January 10, 2024 grimmfest

One of the joys of working on a film festival is the chance to introduce our audience to exciting new filmmaking talents, to dazzle them with cinematic visions that challenge and provoke, to show them things they have never seen before. And the chance, too, for us, and our audience, to meet and spend time with some of those talents. One of the films we were most excited to be premiering at Grimmfest in recent times was the truly astonishing steampunk fantasy, MOON GARDEN, a film we hailed at the time as destined to join the pantheon of those much-loved not-quite-children’s films that open up the eyes and the mind to the possibilities of cinema and, once encountered, stay with us forever.

We were delighted to be joined for the screening by the film’s brilliant core creative team, Writer-Director Ryan Stevens Harris, and producer John Michael Elfers, and to hear their extraordinary stories of how the film came about, their hands-on approach to every aspect of the process, the sheer joy they both had for their work, the challenges they set themselves in creating a huge movie on a shoestring budget. We knew at once that we were in the presence of a filmmaking team that would continue to create visionary cinema, very much on their own terms, and with their own distinct voice.

So it was both shocking and heartbreaking to hear of the recent passing of John Michael Elfers from a rare form of cancer, late last year, at the age of only 40. He cut a memorable figure, with the style and swagger of a rockstar, but what was most striking was how immediately warm and friendly and approachable he was. He was a man with so much energy, bubbling over with enthusiasm for the art and the pure pleasure of cinema, with a real love for those aspects of the craft – practical effects, shooting on film – that are gradually being lost, and with them some of the magic.

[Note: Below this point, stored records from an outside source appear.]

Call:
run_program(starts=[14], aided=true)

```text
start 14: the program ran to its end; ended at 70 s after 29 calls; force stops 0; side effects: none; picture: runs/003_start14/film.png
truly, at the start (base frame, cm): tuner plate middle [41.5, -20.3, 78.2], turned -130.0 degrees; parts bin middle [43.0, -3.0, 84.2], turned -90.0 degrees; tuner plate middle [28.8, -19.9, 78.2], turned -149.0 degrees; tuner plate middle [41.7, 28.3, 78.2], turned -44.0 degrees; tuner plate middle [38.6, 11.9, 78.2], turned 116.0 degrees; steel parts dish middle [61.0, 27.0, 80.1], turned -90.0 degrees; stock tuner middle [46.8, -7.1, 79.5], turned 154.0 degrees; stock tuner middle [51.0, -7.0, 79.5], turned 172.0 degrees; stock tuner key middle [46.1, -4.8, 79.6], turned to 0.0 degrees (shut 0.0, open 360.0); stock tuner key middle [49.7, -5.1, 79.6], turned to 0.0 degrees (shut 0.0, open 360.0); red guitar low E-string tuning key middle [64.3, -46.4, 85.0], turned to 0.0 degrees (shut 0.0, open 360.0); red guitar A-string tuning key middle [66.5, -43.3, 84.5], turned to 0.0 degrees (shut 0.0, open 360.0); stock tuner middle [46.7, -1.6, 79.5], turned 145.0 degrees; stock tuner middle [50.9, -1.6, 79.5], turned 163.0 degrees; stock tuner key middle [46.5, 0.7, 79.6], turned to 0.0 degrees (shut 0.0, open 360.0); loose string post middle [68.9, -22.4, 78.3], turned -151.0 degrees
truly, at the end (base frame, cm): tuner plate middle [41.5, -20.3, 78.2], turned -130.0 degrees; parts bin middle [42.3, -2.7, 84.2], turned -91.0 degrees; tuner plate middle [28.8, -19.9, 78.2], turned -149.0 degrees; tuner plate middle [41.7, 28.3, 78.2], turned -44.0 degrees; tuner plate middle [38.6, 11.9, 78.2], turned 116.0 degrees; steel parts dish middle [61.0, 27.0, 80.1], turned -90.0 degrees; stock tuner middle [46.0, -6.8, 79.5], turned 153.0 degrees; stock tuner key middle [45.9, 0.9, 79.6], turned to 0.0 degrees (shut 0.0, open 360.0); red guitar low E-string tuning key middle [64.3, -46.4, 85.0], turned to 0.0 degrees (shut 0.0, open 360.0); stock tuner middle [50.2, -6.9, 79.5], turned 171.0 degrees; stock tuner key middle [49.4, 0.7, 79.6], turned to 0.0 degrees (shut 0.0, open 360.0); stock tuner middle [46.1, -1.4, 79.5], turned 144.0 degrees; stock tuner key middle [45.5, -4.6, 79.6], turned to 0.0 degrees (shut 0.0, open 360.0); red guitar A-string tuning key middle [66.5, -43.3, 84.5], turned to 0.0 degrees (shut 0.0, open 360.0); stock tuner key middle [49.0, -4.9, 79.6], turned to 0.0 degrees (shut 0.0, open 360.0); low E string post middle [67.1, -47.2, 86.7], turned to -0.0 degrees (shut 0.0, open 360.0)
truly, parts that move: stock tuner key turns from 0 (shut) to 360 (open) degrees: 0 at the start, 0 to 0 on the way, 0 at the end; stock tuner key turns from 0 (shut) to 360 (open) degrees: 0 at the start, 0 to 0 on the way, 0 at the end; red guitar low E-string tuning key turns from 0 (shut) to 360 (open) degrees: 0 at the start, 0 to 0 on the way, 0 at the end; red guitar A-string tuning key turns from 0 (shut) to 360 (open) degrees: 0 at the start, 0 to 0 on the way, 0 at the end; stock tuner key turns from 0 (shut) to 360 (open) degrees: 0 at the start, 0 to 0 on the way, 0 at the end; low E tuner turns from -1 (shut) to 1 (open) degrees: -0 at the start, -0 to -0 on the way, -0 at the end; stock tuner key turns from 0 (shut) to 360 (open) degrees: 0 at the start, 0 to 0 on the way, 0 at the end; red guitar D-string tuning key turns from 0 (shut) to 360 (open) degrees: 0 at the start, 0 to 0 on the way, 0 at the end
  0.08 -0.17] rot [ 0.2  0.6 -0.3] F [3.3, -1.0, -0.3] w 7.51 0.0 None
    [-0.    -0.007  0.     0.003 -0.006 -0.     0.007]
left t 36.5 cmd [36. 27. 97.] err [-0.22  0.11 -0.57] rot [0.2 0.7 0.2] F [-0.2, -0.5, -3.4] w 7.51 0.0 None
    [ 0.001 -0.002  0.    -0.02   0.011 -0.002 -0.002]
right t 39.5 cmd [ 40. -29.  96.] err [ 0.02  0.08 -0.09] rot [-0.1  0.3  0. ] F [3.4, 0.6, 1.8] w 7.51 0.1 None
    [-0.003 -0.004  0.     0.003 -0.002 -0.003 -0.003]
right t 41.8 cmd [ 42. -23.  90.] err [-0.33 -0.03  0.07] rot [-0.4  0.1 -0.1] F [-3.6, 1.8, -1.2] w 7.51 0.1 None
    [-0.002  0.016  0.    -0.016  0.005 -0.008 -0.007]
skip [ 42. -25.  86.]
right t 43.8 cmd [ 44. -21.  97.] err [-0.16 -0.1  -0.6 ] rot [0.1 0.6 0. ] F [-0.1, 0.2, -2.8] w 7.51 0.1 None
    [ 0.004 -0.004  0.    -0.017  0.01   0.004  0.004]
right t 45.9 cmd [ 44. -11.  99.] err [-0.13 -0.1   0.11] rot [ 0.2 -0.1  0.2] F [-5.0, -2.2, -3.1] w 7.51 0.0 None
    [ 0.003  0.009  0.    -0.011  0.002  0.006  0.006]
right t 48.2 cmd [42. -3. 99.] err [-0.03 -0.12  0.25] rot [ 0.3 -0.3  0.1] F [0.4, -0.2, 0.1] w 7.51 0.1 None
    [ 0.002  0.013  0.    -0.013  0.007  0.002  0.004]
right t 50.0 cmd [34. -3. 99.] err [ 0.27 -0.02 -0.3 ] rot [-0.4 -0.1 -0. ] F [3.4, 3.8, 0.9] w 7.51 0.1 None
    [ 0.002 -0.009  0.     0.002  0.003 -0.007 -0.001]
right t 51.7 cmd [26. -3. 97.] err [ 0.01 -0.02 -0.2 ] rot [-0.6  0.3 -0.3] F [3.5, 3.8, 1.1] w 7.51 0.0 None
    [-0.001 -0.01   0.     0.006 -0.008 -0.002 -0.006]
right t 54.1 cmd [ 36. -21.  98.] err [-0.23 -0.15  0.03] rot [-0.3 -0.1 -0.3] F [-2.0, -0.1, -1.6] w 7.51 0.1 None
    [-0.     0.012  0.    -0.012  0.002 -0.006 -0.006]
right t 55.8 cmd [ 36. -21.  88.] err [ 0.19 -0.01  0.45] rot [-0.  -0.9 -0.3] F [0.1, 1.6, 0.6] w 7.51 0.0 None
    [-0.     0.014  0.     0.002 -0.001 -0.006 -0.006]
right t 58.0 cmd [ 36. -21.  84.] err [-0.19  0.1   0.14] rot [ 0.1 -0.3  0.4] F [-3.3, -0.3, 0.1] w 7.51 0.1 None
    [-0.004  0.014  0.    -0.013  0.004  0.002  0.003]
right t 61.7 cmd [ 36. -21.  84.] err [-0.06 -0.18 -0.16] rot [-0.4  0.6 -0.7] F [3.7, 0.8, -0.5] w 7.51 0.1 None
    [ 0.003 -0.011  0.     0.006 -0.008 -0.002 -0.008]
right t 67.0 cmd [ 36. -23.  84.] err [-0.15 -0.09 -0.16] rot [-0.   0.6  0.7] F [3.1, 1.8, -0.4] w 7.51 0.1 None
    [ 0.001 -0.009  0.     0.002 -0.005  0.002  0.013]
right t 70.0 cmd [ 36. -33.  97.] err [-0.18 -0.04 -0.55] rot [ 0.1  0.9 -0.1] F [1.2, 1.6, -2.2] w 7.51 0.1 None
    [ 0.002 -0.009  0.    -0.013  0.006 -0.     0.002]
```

This is evident not simply in his remarkable creative collaboration with Ryan Stevens Harris, in the commitment he had, for example, in tracking down aging filmstock to achieve the visual texture they were both seeking, but equally so in his own feature film debut, FINALE (2009), which utilises entirely practical, in-camera effects, including tricks taken from old school stage magicians, and is shot on Super 16 mm to obtain the right grainy retro-70s look. Such dedication to detail is rare indeed, and that we should lose a filmmaker with so much of it, so much drive and energy and wild talent is devastating.

Our condolences to all of John’s family and friends and colleagues, and of course to Ryan Stevens Harris, his creative and business partner.

R.I.P., John Michael Elfers. You will be greatly missed.